July 24th, 2022
Treat Pattern Baldness with Same-Day Stem Cell Therapy
The medical term for pattern baldness is androgenetic alopecia, and it involves the thinning of the hair, a receding hairline, or an isolated bald spot on the top of the head. Currently the most common type of hair loss, pattern baldness can cause people a great deal of mental stress.
Unfortunately, this often-premature type of hair loss affects around four people out of every five by the time they reach the age of 70. And it’s not just men who experience androgenetic alopecia—lots of women suffer from the condition, too. While it’s not life threatening, pattern baldness causes or exacerbates a range of mental health conditions, including depression and anxiety.
Despite the prevalence of androgenetic alopecia, the few treatments that are available deliver limited and erratic results. The main prescription medications for the condition in men are minoxidil and finasteride. Minoxidil is designed for direct application to the scalp, while finasteride is a type of oral medication.
While both medications deliver results, they’re usually modest—and any positive changes are often reversed when the patient stops taking or using them. Other potential treatments for androgenetic alopecia include light therapy, surgery, platelet-rich plasma therapy and a medication called dutasteride.

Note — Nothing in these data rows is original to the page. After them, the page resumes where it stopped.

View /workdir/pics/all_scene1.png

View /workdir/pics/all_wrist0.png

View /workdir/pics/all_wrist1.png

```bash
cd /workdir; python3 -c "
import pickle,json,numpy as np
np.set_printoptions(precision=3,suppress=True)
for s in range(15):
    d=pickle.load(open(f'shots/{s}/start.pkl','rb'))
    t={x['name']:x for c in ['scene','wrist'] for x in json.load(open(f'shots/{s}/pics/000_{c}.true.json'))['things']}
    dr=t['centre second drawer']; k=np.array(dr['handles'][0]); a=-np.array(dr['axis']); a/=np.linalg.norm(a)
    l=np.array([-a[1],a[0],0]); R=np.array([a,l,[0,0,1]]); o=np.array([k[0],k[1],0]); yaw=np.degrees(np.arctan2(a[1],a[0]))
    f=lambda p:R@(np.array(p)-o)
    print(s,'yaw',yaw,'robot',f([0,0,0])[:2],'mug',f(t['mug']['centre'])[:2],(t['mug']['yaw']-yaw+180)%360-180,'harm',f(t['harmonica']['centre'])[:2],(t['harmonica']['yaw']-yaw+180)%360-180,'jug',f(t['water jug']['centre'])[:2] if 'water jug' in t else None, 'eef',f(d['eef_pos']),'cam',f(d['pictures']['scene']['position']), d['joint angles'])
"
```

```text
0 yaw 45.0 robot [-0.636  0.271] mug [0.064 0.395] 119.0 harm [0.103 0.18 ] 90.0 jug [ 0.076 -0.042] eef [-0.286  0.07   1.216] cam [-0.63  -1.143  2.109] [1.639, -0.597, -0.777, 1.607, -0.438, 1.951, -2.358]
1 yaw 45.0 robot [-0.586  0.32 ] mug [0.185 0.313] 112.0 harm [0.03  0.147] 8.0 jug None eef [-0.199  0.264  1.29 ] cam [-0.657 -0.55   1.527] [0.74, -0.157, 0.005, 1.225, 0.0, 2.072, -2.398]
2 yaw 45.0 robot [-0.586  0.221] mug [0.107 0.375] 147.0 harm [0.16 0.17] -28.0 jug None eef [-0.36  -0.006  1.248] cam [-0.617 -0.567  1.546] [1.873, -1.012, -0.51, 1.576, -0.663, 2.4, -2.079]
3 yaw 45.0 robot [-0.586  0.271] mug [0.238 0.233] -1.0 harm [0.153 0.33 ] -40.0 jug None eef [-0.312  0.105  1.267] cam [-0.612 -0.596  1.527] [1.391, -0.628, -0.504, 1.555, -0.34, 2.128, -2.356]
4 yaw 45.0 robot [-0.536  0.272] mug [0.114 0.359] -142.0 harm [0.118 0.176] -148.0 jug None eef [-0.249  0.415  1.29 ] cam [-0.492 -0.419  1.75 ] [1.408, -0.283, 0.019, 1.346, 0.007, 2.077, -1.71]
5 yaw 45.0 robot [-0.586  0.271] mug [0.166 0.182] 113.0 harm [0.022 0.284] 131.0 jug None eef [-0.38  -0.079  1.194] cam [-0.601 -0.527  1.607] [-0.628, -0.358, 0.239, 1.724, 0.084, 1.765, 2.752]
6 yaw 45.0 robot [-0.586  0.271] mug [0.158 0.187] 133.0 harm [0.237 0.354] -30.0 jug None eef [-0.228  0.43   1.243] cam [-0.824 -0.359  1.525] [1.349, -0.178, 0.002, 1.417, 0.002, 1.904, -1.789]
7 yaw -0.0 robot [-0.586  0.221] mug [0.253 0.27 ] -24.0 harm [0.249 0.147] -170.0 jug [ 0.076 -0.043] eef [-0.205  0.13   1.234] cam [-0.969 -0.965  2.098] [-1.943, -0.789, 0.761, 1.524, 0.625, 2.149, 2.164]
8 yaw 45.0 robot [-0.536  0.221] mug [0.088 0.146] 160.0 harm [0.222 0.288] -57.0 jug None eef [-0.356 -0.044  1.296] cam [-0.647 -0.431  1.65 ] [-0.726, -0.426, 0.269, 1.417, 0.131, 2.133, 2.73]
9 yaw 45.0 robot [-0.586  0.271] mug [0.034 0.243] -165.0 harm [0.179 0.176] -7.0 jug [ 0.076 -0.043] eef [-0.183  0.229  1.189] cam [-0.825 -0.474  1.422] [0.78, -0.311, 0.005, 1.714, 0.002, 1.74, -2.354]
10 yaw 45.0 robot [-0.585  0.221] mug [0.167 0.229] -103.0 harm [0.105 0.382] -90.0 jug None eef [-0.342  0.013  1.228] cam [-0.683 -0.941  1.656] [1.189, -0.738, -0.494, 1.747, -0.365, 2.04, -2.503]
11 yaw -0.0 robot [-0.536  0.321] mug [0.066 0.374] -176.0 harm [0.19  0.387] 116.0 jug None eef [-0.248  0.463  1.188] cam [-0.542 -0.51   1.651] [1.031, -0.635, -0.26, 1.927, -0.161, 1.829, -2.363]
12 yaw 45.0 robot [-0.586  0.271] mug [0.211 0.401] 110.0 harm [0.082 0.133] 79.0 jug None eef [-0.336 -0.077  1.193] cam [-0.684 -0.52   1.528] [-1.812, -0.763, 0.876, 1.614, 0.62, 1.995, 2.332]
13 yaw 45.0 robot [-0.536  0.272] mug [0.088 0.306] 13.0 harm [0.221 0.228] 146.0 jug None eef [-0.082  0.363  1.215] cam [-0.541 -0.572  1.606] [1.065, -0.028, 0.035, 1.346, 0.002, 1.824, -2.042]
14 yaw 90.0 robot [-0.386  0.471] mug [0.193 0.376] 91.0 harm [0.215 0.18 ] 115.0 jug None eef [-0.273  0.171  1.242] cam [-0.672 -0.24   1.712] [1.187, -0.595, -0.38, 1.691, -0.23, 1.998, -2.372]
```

Minoxidil is also prescribed for women, with limited success. If the drug fails to trigger hair growth, women may be offered other treatments such as flutamide, cyproterone acetate and spironolactone. But despite many years of research into hair loss, all of these medications suffer from a lack of efficacy and reliability. As a result, the vast majority of sufferers must learn to live with the issue or hide their baldness with concealers and wigs.
Could Stem Cell Therapy Be the Answer for Pattern Baldness?
Thankfully, there is now new hope for people living with the strain caused by androgenetic alopecia. People with this condition don’t lose hair follicles—but they do lose the progenitor cells that inspire new hair growth. By replacing those cells with stem cells taken from elsewhere in the patient’s body, it’s now possible to trigger the reactivation of follicles.
A study into the use of stem cells for hair loss centered on a group of 11 subjects with early-stage pattern baldness. Fat tissue was harvested from each patient and placed in a centrifuge in order to break it down into its component parts. The clear liquid that was separated during this process is packed with millions of stem cells. These mesenchymal and hematopoietic stem cells combined with PRP were injected back into the patients’ scalps. Some of the subjects were given a placebo as a control.
The results exceeded the research team’s expectations. On average, the patients injected with their own stem cells developed a 28% increase in hair volume over those given the placebo. Moreover, the team discovered that there were significantly more stem cells around the hair follicles in areas of baldness.
The research team had shown that the use of stem cells can help to trigger hair regrowth in people with androgenetic alopecia. Of course, the scale of this study was limited, and much larger test groups are needed in order to verify this conclusion. But from the limited evidence we have, the results are clear: people with pattern baldness may experience hair regrowth after undergoing autologous stem cell treatment.
Reference: Gentile P. et al. (2017). Stem cells from human hair follicles: first mechanical isolation for immediate autologous clinical use in androgenetic alopecia and hair loss.